After observing tall pergolas the previous day (which one would obviously pick from below), I couln't help but wonder how one goes about picking grapes from these lower ones that hit around the waist. I also couldn't help but notice that most of the people who were working in these vinyards were short and stout... if that's not a case of survival of the fittest, then I don't know what is!

After Morgex we headed into La Salle, which is when things started to get a little steeper - especially towards the top. The vines actually reached even higher in La Salle than Morgex - check it!

From Morgex, La Salle & Arvier (Valle d'Aosta)


However, neither of these towns vineyards would prepare me for what I would face that afternoon in Arvier. Gianluca named his Arvier wines L'Enfer d'Arvier which translates to "the hell/inferno" of Arvier. Let me tell you, it's not just the heat that lent these vineyards their name - though that was pretty unbearable, too. The higher we climbed the more I had to utilize my hands to cling to the ground - which wasn't such a far reach as it was becoming increasingly more vertical. In the album there is a picture of old vineyards that were abandoned over time - I can completely understand why! How one could work these vineyards, much less haul the grapes down without overturning the bins completely escapes me. The monorail system in Donnas could DEFINITELY be of some help.
  • To my friends and colleagues at dell'anima (read:Clinton): I hope you all take this to heart as you sell bottle after bottle of Enfer d'Arvier wines. By no means should you stop - the poor souls who torture themselves by keeping these vines deserve a hearty return for their masocistic efforts. But please know the toil and effort that go into this wine even existing!

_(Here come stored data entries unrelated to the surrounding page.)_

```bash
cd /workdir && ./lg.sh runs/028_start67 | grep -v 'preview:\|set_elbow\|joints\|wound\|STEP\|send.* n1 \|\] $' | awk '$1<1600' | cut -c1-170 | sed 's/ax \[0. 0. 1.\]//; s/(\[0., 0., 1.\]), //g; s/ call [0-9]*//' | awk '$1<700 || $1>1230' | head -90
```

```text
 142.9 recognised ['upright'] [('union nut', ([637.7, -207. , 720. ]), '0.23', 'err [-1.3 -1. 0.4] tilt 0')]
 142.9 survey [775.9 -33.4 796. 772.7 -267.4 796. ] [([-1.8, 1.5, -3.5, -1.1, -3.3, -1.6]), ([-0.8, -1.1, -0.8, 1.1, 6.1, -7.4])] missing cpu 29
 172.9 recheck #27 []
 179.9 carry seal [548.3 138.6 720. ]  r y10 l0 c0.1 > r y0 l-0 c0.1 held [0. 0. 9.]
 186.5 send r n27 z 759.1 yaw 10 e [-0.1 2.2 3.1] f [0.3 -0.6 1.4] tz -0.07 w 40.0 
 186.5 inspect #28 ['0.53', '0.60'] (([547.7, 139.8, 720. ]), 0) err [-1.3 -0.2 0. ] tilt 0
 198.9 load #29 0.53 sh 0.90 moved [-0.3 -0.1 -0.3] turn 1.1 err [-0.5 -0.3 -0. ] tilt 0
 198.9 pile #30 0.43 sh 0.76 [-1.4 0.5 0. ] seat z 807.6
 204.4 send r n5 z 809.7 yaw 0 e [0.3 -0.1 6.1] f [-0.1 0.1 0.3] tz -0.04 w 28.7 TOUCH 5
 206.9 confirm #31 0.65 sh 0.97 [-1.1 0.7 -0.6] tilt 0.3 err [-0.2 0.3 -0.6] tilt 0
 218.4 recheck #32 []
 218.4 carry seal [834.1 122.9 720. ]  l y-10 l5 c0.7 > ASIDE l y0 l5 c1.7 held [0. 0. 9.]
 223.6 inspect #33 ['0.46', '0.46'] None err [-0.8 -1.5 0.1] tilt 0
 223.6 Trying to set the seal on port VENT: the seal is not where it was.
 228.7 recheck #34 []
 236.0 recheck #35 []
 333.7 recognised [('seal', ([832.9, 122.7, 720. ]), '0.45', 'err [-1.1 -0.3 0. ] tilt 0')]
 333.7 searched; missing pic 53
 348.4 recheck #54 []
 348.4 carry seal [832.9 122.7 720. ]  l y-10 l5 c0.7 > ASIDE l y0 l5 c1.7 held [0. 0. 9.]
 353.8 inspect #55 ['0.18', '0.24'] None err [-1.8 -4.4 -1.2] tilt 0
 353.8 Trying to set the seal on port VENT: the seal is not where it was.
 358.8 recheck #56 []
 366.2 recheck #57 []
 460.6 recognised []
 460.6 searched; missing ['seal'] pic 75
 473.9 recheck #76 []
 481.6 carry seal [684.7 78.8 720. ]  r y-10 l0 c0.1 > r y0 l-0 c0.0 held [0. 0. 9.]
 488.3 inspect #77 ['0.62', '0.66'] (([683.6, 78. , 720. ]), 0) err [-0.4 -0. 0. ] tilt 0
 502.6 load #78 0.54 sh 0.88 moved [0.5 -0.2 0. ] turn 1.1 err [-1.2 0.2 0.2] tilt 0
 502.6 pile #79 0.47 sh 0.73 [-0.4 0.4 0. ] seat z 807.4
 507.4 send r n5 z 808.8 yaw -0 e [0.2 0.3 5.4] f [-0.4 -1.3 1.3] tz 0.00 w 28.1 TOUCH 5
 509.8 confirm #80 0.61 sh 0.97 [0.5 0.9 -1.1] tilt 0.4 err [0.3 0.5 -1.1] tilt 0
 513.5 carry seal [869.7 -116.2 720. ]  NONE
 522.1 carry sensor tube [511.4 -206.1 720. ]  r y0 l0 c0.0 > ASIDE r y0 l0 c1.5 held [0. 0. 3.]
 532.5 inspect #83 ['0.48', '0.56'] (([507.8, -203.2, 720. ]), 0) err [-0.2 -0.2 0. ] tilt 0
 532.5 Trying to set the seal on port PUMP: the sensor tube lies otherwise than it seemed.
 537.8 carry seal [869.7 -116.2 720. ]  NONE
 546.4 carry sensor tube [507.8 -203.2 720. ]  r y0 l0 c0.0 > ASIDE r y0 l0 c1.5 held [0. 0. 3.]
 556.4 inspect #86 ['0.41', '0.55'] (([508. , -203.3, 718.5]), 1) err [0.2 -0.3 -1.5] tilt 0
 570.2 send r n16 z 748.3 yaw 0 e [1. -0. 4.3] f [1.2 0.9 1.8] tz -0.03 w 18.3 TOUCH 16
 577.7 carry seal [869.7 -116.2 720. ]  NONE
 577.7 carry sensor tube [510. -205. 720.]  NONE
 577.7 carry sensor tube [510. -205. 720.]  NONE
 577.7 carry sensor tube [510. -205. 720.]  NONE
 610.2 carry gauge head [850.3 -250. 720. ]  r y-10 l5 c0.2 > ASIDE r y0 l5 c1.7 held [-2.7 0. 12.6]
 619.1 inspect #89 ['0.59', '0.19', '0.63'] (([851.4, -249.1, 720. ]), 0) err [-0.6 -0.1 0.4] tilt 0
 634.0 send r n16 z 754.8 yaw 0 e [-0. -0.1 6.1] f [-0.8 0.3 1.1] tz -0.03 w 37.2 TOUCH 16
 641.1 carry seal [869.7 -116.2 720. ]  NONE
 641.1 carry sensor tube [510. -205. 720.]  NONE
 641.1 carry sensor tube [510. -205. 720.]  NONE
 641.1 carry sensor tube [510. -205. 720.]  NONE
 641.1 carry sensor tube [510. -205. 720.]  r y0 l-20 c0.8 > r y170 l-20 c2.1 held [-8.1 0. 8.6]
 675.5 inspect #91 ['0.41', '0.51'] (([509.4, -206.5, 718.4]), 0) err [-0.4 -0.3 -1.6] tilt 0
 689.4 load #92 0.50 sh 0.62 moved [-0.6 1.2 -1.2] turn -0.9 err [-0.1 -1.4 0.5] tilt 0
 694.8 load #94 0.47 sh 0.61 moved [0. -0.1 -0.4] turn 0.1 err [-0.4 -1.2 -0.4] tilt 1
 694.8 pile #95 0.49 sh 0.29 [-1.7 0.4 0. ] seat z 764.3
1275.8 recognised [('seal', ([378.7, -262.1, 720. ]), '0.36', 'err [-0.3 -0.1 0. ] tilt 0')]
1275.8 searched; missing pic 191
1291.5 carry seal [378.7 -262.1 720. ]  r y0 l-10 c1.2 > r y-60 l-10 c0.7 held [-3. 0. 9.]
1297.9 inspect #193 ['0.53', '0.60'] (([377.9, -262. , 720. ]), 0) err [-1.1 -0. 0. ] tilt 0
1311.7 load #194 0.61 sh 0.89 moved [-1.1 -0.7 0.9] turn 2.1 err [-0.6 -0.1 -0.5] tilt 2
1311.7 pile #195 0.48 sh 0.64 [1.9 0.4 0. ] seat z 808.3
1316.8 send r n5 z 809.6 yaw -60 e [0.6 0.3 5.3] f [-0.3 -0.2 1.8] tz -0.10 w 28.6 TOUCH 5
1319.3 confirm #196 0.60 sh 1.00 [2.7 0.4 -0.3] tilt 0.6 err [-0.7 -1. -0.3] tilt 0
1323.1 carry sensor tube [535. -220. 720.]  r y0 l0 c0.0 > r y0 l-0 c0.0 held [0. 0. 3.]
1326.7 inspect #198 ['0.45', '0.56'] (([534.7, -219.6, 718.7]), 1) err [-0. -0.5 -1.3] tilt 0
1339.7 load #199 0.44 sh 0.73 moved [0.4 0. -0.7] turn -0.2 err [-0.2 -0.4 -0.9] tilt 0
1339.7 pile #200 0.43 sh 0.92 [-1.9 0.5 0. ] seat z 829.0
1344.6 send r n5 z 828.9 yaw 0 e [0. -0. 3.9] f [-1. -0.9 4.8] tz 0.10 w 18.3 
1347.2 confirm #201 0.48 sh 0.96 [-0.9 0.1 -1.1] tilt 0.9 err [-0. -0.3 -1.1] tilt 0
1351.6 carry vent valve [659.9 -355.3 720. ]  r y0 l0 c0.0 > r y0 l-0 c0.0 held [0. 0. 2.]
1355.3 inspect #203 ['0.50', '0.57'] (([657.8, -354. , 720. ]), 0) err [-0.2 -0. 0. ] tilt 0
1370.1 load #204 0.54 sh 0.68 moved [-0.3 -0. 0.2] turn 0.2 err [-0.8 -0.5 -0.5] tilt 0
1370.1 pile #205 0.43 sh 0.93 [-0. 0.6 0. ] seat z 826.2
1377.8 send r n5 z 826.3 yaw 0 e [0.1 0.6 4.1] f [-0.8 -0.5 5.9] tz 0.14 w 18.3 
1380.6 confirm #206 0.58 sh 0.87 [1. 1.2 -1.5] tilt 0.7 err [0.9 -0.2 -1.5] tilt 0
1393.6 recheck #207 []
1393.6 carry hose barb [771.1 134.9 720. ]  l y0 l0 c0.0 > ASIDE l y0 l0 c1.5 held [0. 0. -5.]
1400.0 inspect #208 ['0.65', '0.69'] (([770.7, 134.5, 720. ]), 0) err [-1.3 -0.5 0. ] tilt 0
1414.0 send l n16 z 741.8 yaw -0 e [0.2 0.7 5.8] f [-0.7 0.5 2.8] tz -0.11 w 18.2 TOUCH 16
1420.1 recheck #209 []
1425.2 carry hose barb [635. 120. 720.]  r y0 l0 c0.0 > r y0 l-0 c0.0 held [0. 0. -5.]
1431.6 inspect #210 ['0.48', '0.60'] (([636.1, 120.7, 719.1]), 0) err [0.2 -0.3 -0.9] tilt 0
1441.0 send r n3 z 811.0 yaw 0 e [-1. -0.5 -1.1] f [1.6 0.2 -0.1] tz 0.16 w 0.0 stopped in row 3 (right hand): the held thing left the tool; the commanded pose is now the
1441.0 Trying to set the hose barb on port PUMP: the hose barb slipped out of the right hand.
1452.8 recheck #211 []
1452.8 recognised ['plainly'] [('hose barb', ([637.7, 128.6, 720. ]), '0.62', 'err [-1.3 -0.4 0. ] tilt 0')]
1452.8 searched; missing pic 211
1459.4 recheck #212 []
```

Much to my dismay, when we reached (what seemed to be) the top of the vineyards we kept right on climbing - Gianluca wanted to show me something he seemed really excited about. What turned into a 40 minute hike would have been totally fine if I had been prepared, but I was totally unprepared and desperately craving some water. All I could think was that whatever was waiting at the top of this mountain - a pot of gold, I hoped - had better be pretty damn exciting to warrent this spurr-of-the-moment mountail hike. At one point Gianluca asked me (after watching me pant, no doubt), if I worked out. My answer: "No. Lavoro in piedi." (No. I work on my feet.) Maybe that's a lame excuse to the rest of the healthy, fit, sport playing world, but I promise you that the majority of these people don't stand a good 12 hours a day.

In the end there was no pot of gold, but instead a very cool little cantina atop a mountain that dated back to medieval times. Gianluca mentioned trying to re-open it to the public... to that I suggest implementing a gondola system. He made up for it, though, by dropping me off at a spa at the end of the day where I spent an hour wading in natural spring pools then a good 20 minutes in some waterfall massage room. Not my typical place, but very much appreciated after a long day of steep mountains and Italian comprehension!